Aunque me he entrenado en varias artes marciales previendo el plan por el que he venido a Massachusetts, recuerdo que tras el secuestro mi madre me obligaba a ver vídeos de defensa personal. El núcleo de las enseñanzas de mi madre lo formaba lo que debía evitar, lo que debía combatir, lo que era reprobable, cómo trazar un plan y la supremacía de la eficiencia. Han sido enseñanzas muy valiosas.
«Enseñanzas muy valiosas.
»Gracias, madre».
Hago una pausa al llegar a lo alto de la cuesta, frente al parque, y veo que la mujer de la faldita rosa ha recuperado su raqueta. Se tapa la boca mientras habla por un móvil. Se le ve la malla de la raqueta bajo el brazo, con el mango apuntando claramente hacia mí.

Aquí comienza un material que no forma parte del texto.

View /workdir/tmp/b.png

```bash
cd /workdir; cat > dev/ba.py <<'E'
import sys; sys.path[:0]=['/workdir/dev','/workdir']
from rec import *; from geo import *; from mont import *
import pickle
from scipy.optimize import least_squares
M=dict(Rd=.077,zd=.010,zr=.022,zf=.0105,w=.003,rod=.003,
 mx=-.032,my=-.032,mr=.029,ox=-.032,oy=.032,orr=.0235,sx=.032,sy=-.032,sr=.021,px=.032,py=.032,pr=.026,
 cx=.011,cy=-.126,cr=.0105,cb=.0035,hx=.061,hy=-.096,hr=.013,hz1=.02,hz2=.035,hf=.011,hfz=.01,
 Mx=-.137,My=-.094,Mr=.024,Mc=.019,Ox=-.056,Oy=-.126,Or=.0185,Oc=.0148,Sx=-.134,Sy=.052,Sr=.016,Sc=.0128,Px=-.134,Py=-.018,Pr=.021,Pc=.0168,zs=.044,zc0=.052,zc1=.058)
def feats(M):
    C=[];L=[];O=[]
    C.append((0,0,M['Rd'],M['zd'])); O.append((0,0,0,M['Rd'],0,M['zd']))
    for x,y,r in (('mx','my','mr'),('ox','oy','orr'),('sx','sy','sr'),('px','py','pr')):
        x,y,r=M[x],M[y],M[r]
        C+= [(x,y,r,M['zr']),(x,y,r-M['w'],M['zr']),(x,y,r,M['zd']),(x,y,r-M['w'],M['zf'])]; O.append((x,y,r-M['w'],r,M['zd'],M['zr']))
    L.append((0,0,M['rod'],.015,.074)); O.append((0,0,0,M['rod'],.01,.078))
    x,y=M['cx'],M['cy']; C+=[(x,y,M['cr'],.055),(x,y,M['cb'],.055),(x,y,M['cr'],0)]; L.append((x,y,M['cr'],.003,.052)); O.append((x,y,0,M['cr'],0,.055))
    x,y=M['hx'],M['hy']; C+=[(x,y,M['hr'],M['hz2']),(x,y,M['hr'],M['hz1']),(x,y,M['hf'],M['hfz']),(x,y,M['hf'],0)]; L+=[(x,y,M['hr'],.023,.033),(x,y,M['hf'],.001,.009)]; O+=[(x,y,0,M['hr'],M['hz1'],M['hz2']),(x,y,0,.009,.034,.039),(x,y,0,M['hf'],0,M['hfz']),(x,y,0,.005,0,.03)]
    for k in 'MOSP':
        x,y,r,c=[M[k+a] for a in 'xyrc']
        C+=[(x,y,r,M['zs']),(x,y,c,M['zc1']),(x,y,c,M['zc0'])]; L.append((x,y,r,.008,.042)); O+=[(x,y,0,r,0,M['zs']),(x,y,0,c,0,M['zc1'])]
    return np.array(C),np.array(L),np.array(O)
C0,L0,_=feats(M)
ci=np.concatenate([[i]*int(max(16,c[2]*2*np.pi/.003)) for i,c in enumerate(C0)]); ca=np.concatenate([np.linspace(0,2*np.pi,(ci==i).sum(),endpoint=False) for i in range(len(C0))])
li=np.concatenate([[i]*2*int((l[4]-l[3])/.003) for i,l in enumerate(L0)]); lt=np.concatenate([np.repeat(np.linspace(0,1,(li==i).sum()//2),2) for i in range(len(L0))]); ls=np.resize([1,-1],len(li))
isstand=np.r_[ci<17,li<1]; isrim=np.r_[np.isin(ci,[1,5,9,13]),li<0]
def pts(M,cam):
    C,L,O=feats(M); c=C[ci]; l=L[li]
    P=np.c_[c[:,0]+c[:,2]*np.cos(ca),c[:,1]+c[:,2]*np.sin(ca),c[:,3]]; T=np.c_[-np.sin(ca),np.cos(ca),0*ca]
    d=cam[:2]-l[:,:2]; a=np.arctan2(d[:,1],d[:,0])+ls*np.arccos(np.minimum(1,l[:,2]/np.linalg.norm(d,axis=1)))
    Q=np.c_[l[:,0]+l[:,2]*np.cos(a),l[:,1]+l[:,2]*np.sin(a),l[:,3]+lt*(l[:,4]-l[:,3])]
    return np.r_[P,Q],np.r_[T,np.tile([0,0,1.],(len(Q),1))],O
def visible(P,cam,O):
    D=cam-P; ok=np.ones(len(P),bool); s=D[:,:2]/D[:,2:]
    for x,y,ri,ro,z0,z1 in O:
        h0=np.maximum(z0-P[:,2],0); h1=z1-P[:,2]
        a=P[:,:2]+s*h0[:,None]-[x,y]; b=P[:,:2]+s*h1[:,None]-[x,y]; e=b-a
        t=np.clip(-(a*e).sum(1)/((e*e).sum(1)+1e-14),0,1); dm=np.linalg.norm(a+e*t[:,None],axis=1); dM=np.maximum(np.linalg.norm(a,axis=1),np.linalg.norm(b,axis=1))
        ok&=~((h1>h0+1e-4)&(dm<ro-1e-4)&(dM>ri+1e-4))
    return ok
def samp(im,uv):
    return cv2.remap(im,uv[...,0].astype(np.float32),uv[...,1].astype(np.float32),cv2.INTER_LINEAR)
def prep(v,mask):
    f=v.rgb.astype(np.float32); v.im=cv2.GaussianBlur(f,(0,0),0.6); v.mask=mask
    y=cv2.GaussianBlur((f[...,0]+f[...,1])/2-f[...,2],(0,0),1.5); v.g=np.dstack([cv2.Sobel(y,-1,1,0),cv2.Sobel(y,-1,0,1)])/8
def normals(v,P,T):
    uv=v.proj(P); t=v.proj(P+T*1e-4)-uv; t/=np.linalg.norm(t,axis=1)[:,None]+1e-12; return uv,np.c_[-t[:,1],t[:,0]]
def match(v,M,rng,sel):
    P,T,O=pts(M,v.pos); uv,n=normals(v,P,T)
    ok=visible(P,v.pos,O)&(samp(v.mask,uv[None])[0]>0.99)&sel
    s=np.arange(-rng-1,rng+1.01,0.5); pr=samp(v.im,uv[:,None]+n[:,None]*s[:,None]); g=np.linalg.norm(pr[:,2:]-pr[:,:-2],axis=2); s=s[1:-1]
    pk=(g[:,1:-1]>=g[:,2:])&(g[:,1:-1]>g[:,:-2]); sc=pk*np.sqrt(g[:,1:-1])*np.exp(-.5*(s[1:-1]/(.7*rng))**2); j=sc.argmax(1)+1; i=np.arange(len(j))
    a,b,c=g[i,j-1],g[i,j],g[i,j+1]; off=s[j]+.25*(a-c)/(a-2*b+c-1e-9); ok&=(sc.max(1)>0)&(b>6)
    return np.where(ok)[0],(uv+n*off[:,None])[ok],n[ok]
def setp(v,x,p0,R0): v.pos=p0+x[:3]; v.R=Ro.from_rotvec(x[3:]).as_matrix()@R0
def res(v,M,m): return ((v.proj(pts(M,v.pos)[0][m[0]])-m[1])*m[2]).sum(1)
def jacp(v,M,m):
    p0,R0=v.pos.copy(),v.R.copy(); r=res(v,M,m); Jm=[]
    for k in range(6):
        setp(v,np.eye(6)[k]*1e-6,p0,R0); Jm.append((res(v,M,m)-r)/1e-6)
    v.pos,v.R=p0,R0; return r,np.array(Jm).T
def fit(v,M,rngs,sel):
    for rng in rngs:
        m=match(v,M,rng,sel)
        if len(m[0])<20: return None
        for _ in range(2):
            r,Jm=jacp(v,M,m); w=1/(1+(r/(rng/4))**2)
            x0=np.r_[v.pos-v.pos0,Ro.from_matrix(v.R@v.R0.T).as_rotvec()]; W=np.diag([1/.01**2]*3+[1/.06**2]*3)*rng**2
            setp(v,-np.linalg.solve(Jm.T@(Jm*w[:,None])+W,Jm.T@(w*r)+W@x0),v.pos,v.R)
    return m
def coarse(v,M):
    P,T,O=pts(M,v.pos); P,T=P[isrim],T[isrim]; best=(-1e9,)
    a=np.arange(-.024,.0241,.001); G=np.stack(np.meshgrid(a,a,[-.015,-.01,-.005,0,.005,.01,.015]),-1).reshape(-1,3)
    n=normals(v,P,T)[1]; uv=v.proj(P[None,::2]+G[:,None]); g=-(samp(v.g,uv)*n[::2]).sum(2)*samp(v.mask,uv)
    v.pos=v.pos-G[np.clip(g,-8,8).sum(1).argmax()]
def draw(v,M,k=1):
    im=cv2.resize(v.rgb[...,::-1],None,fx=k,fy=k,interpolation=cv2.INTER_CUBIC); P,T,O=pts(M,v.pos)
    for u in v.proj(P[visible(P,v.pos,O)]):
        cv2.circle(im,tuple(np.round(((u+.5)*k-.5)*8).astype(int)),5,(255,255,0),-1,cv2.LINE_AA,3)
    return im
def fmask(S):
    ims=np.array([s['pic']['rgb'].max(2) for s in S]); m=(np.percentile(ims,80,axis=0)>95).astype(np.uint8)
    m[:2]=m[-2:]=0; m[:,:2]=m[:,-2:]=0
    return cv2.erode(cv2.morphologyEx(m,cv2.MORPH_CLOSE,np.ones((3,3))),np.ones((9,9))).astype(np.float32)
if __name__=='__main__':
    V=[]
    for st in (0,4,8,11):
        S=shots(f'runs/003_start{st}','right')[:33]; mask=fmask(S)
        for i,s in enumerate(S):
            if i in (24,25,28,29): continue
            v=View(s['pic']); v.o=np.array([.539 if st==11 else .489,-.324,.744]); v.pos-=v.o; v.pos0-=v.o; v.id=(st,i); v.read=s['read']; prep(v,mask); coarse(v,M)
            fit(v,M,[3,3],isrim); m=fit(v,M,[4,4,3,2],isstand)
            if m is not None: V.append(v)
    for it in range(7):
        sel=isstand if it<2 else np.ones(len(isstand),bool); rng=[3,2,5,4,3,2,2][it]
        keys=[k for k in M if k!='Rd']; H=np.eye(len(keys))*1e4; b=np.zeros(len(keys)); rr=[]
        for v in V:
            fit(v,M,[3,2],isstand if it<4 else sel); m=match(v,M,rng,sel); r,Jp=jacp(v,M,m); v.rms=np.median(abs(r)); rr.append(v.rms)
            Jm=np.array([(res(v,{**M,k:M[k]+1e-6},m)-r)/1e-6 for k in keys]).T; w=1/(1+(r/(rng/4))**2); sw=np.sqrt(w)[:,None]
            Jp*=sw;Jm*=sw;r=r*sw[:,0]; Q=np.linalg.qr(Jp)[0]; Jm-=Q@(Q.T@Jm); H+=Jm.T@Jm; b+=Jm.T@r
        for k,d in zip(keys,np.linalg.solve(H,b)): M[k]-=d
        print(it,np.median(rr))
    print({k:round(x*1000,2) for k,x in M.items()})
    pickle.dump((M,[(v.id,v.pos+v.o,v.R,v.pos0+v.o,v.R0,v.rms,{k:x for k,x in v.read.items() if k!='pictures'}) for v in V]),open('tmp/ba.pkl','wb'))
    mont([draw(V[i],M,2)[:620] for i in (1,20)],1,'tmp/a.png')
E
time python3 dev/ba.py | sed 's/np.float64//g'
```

La multitud gira la cabeza para mirarme, primero a mí, después a ella, después otra vez a mí. Ella observa desde detrás de las gafas de sol que ha debido de ponerse de nuevo en la cara antes de incorporarse. Está señalando en mi dirección, hacia un punto situado más adelante, como si supiera adónde me dirijo. Saco el iPhone de mi madre, acciono la cámara, amplío la imagen con el zoom y hago una foto. Más allá de la multitud y más allá del puerto, y como estoy en un lugar más elevado, alcanzo a ver las luces estroboscópicas azules y rojas de los coches policiales de la comisaría. Vienen hacia aquí.
«Tengo que irme. Irme. Coger las notas de mi madre».